1986 painting by Richard Stone

Her Majesty Queen Elizabeth, The Queen Mother, is a 1986 painting of Elizabeth Bowes-Lyon by the British artist Richard Stone.

==Description==
Stone started his work as a royal painter by first approaching the household of Queen Elizabeth the Queen Mother, based at Clarence House.

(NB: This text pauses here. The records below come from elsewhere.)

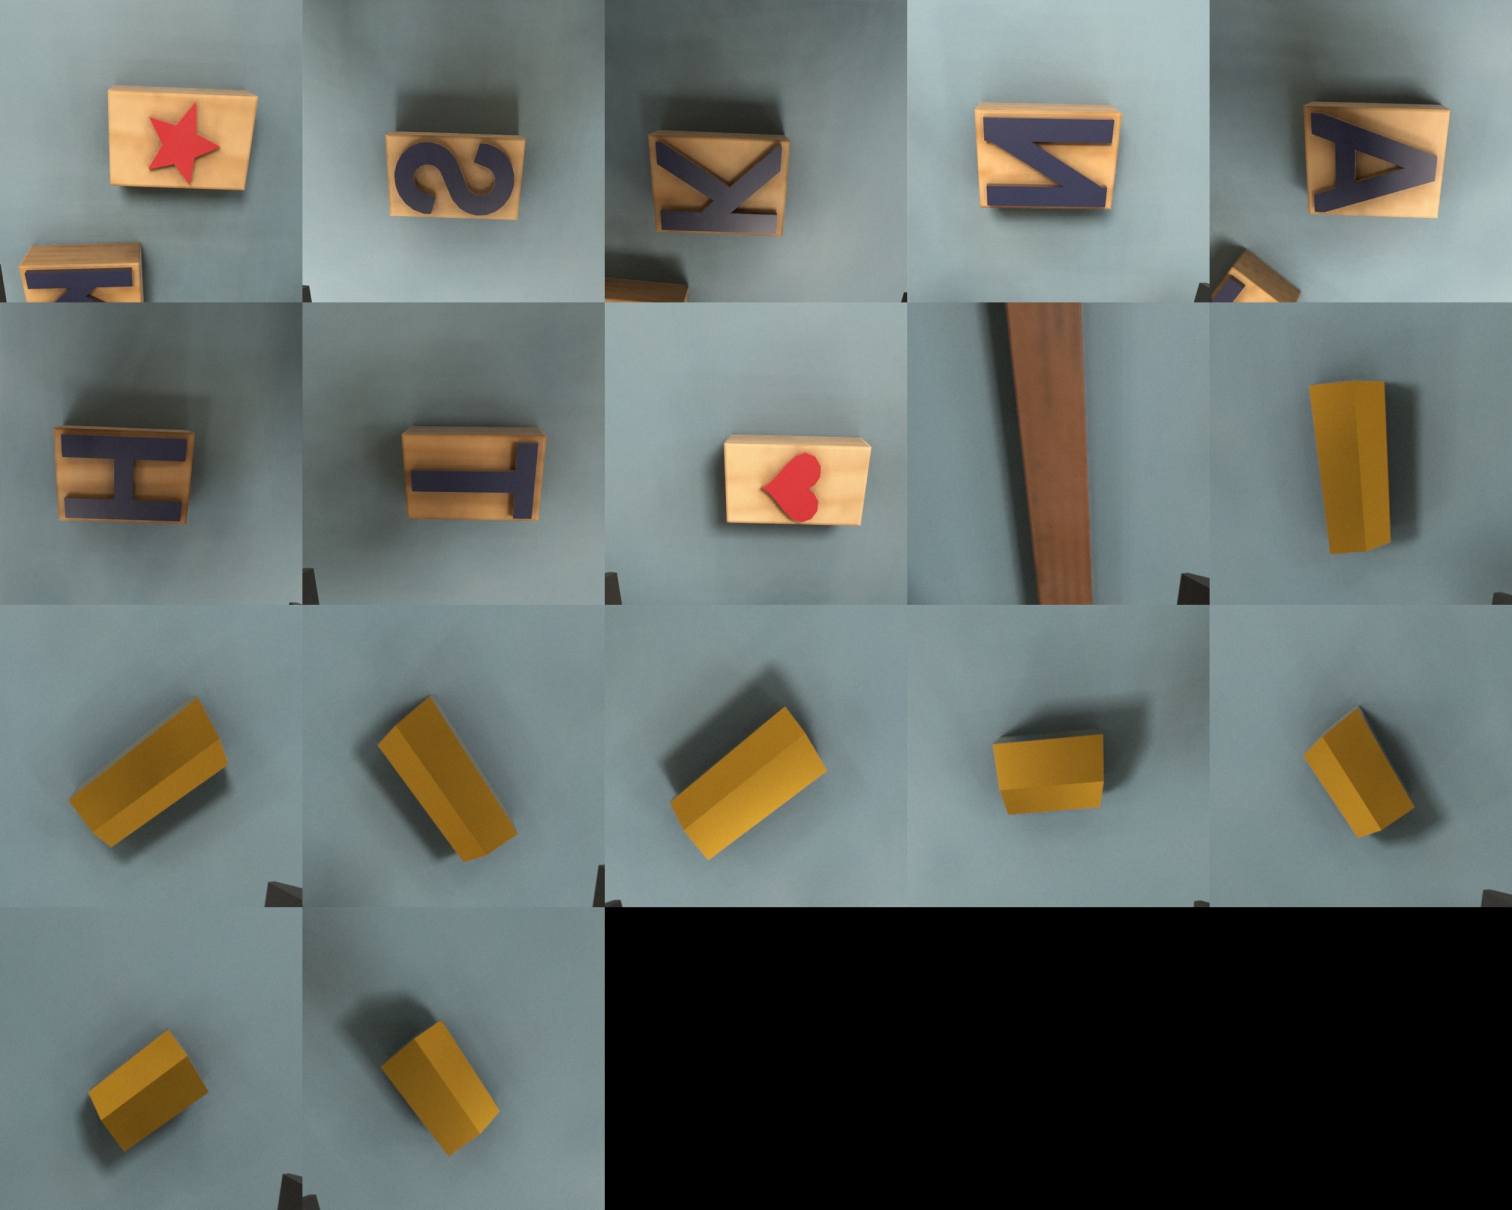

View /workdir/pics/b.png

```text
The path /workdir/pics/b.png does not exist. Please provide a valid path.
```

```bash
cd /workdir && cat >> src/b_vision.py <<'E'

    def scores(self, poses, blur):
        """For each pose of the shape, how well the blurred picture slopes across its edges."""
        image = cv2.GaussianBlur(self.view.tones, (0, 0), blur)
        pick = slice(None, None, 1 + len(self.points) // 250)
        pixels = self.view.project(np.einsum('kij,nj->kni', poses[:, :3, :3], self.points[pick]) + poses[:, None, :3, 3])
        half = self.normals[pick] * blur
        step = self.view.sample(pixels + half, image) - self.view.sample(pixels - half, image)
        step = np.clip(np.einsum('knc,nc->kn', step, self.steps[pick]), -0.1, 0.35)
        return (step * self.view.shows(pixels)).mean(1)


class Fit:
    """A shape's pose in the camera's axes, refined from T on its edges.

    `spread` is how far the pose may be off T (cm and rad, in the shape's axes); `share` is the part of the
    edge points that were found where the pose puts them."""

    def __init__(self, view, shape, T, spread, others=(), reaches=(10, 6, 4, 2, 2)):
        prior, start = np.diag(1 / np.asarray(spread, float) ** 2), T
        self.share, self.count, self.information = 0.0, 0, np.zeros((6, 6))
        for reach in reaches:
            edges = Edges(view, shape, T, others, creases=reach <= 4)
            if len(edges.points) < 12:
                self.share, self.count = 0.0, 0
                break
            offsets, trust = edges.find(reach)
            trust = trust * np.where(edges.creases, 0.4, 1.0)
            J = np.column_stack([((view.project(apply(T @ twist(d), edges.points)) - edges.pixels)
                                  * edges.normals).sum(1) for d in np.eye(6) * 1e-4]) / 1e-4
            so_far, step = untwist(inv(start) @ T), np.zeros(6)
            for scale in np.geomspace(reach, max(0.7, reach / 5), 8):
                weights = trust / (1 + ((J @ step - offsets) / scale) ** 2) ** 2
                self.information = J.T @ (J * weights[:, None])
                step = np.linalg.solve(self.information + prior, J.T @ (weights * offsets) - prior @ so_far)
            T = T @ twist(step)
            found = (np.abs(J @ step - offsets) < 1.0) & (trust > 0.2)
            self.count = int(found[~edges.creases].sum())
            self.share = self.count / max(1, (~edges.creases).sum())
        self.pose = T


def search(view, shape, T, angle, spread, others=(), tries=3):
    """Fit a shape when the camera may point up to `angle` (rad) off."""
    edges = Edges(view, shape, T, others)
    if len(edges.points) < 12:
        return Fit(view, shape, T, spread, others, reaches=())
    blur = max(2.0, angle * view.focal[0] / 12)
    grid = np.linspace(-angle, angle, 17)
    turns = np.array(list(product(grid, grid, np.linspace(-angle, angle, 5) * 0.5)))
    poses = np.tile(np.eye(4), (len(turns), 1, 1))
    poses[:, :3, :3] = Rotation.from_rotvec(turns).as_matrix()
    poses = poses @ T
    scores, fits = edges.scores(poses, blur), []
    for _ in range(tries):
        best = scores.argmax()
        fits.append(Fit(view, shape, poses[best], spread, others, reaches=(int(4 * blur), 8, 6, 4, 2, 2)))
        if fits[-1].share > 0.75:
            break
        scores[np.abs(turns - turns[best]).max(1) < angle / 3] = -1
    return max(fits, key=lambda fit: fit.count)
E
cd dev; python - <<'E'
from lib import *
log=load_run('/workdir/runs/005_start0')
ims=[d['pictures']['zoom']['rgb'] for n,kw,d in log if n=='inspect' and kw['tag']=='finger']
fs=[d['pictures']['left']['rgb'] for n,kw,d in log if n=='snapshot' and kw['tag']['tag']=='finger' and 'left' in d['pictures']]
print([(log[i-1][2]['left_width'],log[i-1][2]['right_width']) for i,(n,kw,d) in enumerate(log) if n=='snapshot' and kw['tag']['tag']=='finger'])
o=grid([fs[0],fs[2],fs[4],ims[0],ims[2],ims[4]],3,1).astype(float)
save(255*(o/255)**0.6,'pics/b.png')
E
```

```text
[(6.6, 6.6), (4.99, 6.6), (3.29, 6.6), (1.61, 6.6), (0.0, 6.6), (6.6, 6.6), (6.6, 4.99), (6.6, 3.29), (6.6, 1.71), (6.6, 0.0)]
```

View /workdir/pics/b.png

Her agreeing to sit for him was according to Stone "rather like winning the Oscar". He painted her six times, first for the Royal Anglian Regiment in her role as their colonel-in-chief, and finally a year before her death in 2002. He described his sittings with her as "hugely entertaining".

Stone's 1986 painting of the Queen Mother was prepared in advance for an exhibition of his works in San Marino, California. The painting, which the artist described as his "best portrait" of Elizabeth, measures 15 × 12 in. The portrait was placed in Queen Elizabeth II's hotel bedroom while she visited Austin, Texas, in 1991.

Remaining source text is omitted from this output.